= Escuelas Familiares Agrarias =

Agricultural Training Schools, in Spanish Escuelas de Formación Agraria (EFA) are specialised educational institutions that provide technical and professional training in areas related to agriculture, livestock, agribusiness, and the environment. These schools play a crucial role in training professionals for the agricultural and rural sector, combining theoretical and practical knowledge to address the challenges of rural areas.

== History ==

=== History in Spain ===
In Spain, the development of EFAs dates back to the 1960s when Joaquín Herreros and Felipe González de Canales launched the project for the first Escuelas Familiares Agrarias. Inspired by the model of the French Maison Familial Rural, they established the first two EFA, Molino Azul and Casablanquilla, in Lora del Río and Brenes (Seville) in 1967. These schools aimed to provide quality professional and cultural training to rural youth, preventing their migration to urban areas.

==== Relationship with Opus Dei ====
In their beginnings, some agricultural training schools (EFAs) in Spain were founded or managed by members of Opus Dei, as part of their educational and social work in various fields, including technical and agricultural training. However, over time, many of these institutions have diversified and may be managed by different educational entities, maintaining their focus on agricultural training without a specific religious affiliation.

Over time, the number of agricultural training schools (EFAs) in Spain has grown to around 40 institutions distributed across different regions of the country. These schools have evolved to adapt to changes in rural areas and educational legislation, offering especializad programs in agricultural and rural areas. The agricultural training schools in Spain continue to play a fundamental role in the development of rural areas. The diversification and adaptation of their educational offerings have transformed them into key centers for the training of highly qualified professionals in the agricultural and rural sector of the country.

Spain currently hosts twenty-seven institutions of this type, but this model has transcended borders, multiplying the presence of agricultural training schools (EFA) worldwide. This expansion has generated a wide range of specialization possibilities, significantly expanding the educational offerings. Beyond traditional courses in agricultural management, livestock, and forestry, EFAs now cover diverse areas such as viticulture, restoration, natural resource management and organization, livestock production, automotive, hospitality, tourism, early childhood education, social healthcare, nursing auxiliary care, and oral hygiene. There are more than 40 EFAs that have existed in Spain:

In the Spanish context, agricultural training schools (EFAs) are grouped into different regional federations, such as Western Andalusia, Eastern Andalusia, Aragon, Castilla La Mancha-Madrid, Catalonia, Extremadura, Galicia, and Valencia. In 1978, the majority of these institutions decided to come together to form the National Union of Agricultural Training Schools (UNEFA), which currently brings together the majority of professional training and rural development centers in Spain. Spanish Agricultural Training Schools (EFAs) have an association of 50,000 alumni, and currently, about 6,000 students are enrolled in them.

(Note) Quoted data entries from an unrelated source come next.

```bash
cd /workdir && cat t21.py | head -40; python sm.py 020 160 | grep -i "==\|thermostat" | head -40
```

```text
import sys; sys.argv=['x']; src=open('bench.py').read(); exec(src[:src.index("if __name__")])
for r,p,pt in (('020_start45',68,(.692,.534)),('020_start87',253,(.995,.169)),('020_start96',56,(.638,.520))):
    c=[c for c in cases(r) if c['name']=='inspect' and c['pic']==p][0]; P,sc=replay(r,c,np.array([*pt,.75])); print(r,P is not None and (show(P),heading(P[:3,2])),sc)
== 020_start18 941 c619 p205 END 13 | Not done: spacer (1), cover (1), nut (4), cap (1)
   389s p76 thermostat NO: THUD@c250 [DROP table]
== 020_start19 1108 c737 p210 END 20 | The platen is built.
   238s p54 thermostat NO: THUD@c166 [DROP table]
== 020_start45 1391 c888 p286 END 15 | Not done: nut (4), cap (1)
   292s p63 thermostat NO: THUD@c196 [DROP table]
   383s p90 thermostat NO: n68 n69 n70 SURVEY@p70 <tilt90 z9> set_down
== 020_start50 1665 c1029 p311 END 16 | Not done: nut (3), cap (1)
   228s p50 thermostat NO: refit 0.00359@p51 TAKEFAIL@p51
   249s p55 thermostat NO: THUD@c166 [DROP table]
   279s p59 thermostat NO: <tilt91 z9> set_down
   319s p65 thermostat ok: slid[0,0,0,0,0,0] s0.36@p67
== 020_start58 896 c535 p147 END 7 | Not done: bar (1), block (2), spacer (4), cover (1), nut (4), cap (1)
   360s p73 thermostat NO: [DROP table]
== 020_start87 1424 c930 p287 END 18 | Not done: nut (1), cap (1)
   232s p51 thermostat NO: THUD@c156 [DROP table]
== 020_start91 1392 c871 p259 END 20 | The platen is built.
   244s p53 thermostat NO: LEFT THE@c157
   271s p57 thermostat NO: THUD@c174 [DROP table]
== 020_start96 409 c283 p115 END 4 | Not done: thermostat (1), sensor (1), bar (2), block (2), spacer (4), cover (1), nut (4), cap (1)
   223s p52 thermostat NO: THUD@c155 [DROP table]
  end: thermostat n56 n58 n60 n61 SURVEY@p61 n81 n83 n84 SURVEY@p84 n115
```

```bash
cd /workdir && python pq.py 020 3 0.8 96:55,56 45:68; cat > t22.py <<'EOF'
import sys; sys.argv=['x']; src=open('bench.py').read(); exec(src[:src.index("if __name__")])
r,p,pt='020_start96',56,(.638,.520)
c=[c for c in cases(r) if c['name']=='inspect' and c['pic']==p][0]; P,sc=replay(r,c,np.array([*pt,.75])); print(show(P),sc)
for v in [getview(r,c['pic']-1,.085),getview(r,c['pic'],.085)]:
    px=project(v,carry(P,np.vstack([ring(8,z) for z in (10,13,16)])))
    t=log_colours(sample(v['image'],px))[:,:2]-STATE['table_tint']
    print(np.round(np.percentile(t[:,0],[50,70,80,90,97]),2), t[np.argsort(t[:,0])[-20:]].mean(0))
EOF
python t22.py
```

=== History in other parts of the world ===
On a global scale, UNEFA is part of the International Association, Maison Familiale Rurale (AIMFR), an international organization with 353 affiliated schools in Latin America, 129 in Africa, 6 in Asia, and 531 in Europe. It also engages with bodies such as the Confederation of Family Organizations of the European Union (COFACE), providing guidance to new agricultural training schools (EFAs) in America and contributing to awareness and assistance efforts in developing countries.